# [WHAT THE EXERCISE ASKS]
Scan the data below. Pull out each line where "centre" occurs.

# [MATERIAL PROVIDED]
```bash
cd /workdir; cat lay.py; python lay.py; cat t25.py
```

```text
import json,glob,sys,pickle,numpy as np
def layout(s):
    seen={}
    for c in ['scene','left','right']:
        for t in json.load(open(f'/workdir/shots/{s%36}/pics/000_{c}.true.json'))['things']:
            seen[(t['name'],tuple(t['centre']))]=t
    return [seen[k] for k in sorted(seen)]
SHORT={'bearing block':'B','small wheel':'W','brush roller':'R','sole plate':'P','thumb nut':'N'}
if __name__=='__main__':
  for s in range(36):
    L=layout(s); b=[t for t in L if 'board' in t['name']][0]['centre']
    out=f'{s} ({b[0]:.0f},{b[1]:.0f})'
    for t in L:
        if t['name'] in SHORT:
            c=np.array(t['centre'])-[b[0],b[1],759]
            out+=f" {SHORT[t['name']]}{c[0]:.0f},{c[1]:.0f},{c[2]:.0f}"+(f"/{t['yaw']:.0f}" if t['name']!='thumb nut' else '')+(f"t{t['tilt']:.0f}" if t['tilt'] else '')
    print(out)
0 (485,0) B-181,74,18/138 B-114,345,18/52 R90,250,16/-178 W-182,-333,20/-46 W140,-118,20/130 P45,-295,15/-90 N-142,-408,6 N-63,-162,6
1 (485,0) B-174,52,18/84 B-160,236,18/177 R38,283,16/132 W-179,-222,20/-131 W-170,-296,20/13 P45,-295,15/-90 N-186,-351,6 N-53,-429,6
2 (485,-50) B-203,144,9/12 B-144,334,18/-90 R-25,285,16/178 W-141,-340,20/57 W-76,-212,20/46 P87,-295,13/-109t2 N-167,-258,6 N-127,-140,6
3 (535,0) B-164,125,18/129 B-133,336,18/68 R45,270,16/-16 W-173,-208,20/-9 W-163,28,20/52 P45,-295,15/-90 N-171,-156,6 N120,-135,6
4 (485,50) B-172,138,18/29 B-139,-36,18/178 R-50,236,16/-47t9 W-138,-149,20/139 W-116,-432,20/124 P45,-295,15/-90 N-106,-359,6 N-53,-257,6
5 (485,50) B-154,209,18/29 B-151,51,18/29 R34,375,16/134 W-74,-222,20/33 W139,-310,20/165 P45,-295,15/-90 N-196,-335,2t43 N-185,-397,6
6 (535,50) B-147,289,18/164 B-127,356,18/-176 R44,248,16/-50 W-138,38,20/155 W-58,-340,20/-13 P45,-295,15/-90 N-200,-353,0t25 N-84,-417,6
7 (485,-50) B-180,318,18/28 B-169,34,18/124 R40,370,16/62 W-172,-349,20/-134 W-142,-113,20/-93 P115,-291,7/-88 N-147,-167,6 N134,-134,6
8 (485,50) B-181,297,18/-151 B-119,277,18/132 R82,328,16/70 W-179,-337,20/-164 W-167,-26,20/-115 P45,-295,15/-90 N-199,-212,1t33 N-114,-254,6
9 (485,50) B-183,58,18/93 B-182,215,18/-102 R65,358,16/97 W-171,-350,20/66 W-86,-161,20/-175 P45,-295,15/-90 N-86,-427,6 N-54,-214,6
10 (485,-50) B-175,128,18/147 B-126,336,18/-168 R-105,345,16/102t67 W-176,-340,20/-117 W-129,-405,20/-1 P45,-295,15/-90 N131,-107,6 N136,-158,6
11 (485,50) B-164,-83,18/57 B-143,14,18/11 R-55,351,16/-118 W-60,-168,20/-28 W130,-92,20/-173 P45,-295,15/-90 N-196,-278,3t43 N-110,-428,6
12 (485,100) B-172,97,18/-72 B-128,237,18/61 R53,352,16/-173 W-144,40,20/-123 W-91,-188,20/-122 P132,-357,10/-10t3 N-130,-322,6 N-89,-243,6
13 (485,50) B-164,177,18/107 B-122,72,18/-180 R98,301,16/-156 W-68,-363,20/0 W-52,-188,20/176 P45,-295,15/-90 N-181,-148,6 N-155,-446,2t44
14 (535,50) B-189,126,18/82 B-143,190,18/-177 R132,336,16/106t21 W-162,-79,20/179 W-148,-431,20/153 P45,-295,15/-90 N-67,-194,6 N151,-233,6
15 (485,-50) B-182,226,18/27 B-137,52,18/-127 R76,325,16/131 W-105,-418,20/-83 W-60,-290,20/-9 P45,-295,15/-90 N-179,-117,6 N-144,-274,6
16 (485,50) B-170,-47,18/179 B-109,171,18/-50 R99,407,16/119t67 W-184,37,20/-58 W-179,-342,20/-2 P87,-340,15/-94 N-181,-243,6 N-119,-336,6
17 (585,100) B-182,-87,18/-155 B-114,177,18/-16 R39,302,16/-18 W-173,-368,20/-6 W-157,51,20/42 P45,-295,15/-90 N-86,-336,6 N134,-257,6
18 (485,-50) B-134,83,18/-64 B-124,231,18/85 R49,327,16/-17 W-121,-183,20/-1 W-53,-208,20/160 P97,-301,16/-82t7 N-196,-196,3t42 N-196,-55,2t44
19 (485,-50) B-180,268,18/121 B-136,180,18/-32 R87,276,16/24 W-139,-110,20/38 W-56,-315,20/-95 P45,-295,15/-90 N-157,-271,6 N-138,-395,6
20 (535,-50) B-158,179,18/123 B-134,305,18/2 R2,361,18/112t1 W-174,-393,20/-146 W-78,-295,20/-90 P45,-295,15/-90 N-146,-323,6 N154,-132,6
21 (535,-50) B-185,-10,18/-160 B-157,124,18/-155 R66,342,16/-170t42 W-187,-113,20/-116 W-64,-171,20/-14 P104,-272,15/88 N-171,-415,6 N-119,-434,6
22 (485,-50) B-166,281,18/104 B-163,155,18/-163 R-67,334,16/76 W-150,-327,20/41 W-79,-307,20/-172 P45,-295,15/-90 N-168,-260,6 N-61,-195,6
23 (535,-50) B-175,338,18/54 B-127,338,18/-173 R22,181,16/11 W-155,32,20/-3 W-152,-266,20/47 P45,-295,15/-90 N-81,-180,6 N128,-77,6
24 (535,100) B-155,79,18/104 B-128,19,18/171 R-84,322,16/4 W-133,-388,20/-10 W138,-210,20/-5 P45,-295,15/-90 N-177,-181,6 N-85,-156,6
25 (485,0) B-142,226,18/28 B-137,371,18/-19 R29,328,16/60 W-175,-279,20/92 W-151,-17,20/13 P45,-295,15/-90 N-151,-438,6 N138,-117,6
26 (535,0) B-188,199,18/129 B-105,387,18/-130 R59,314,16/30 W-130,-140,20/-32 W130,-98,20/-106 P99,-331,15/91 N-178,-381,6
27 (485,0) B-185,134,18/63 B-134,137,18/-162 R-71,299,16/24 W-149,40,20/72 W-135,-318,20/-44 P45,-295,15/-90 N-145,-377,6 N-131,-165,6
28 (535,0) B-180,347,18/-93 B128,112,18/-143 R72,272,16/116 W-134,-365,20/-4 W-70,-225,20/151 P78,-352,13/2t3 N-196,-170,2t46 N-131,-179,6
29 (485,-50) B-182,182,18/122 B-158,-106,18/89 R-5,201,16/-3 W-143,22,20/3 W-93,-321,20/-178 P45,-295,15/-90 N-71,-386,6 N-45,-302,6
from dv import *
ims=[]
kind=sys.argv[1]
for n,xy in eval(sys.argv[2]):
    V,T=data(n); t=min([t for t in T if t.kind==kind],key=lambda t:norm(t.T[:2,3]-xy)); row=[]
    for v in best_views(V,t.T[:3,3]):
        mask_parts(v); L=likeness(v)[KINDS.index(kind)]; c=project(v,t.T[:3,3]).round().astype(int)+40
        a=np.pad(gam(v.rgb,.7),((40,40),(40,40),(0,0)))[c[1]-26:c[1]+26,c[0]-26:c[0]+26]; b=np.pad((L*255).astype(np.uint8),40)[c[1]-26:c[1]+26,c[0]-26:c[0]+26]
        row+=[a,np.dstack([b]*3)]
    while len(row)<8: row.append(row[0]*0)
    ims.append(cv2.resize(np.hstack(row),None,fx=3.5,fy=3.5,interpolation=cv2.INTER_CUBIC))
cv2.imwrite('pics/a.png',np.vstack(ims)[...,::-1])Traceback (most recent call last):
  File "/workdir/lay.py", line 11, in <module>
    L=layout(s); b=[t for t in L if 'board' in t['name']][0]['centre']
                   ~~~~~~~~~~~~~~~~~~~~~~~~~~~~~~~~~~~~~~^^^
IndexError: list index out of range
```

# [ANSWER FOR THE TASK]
            seen[(t['name'],tuple(t['centre']))]=t
    L=layout(s); b=[t for t in L if 'board' in t['name']][0]['centre']
            c=np.array(t['centre'])-[b[0],b[1],759]
    L=layout(s); b=[t for t in L if 'board' in t['name']][0]['centre']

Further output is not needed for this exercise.